On Sunday 13 January 2013 00:15:23 Vicente J. Botet Escriba wrote:
Le 12/01/13 19:50, Andrey Semashev a écrit :
On January 12, 2013 9:57:22 PM "Vicente J. Botet Escriba"
<vicente.botet@wanadoo.fr> wrote:
Andrey, the provided patch goes too far for what I was expecting. You have made a lot of changes, C++11 interface has not been preserved, and I'm not sure the algorithm is the same.
The algorithm is different for sure. What exactly do you mean by C++11 interface? Does C++11 have call_once? The only C++11 thing I saw was the once_flag definition which gave no apparent benefits.
C++11 defines the following interface. There is no STD_ONCE_INIT initializer.
struct once_flag { constexpr once_flag() noexcept; once_flag(const once_flag&) = delete; once_flag& operator=(const once_flag&) = delete; }; template<class Callable, class ...Args> void call_once(once_flag& flag, Callable func, Args&&... args);
Could this once_flag be implemented using the trick you used to mask the atomic dependency on the header file?

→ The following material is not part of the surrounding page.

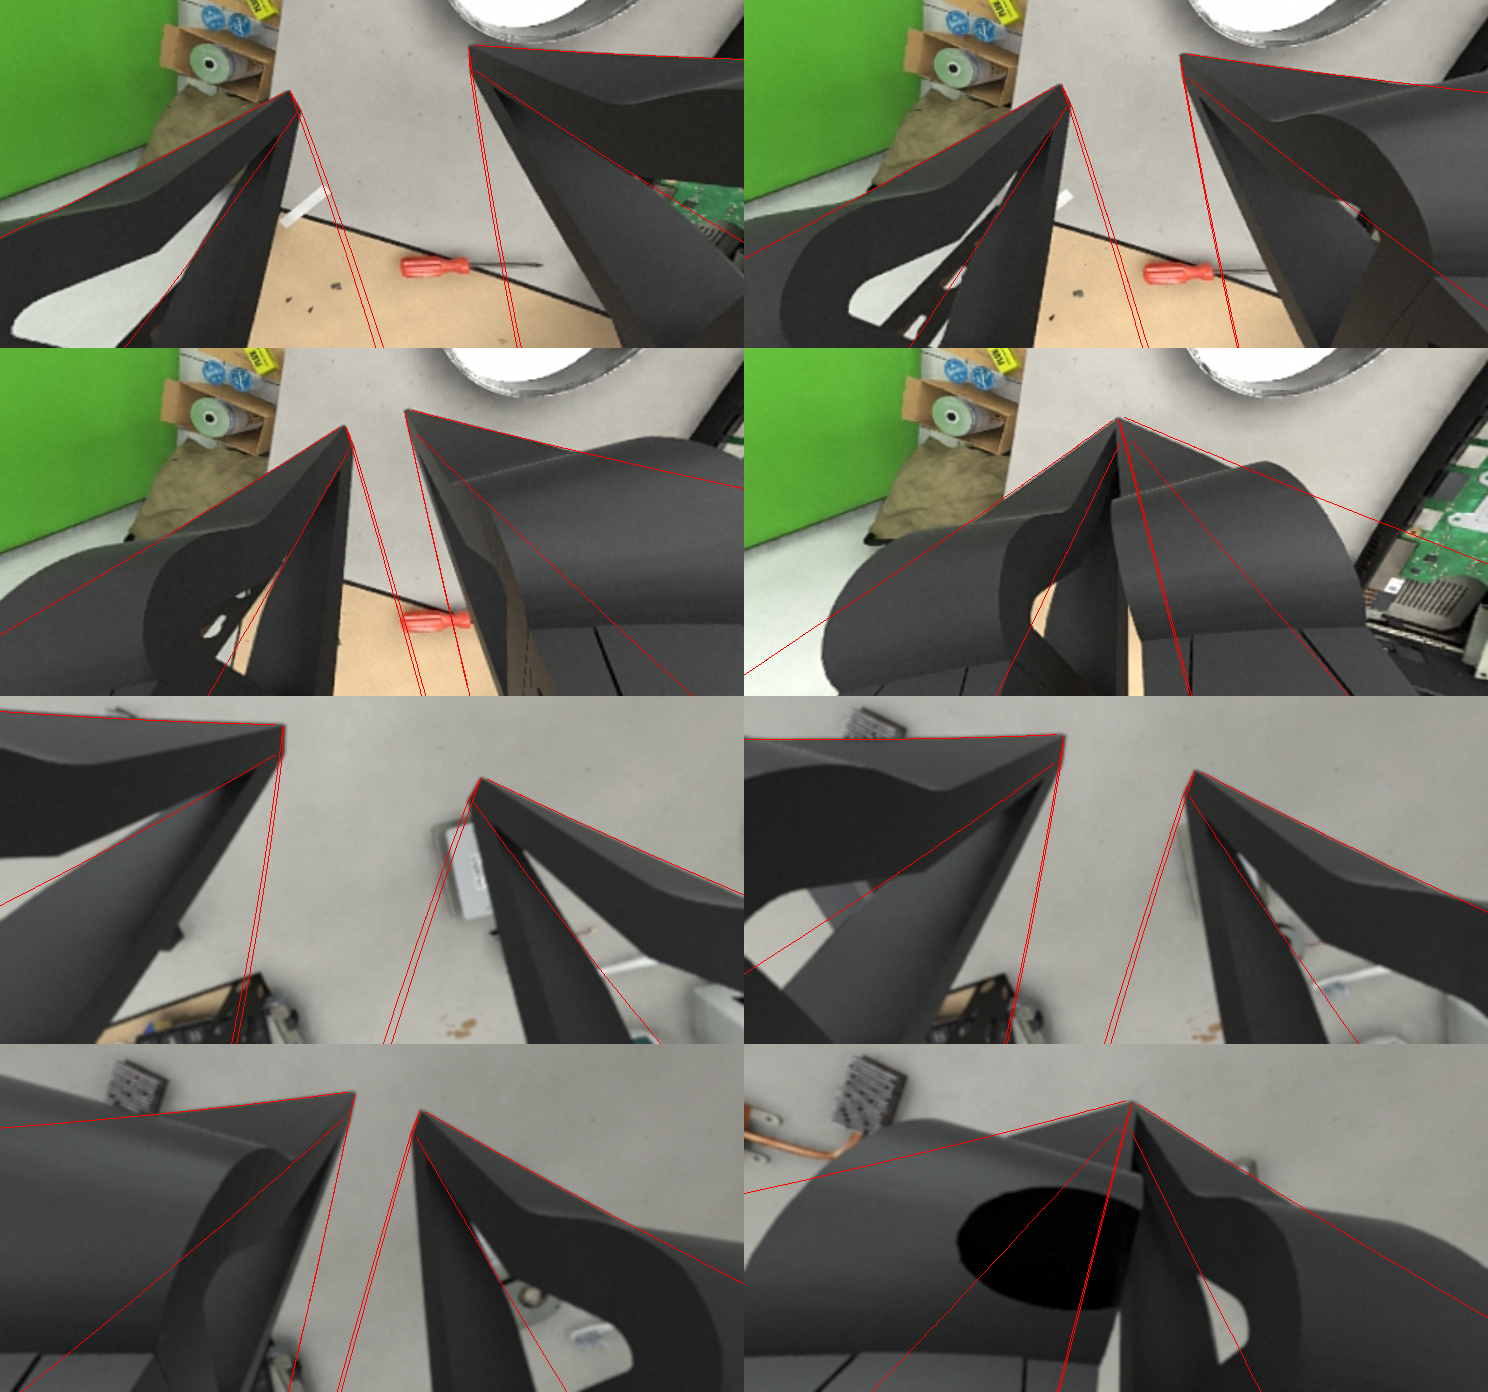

Hmm, I didn't know the standard defined call_once. It is possible to define once_flag as defined by the standard. But the previous implementation seem incorrect to me. once_flag *must* be either POD or have a constexpr default constructor while the previous code (as well as the code in win32/once.hpp) uses BOOST_CONSTEXPR which can be empty. BOOST_THREAD_PROVIDES_ONCE_CXX11 macro doesn't depend on constexpr or noexcept availability so it can't be used to enable C++11 implementation. So in order to implement C++11 interface there has to be a macro that depends on both constexpr or noexcept availability. Then the once_flag definition should use constexpr and noexcept unconditionally.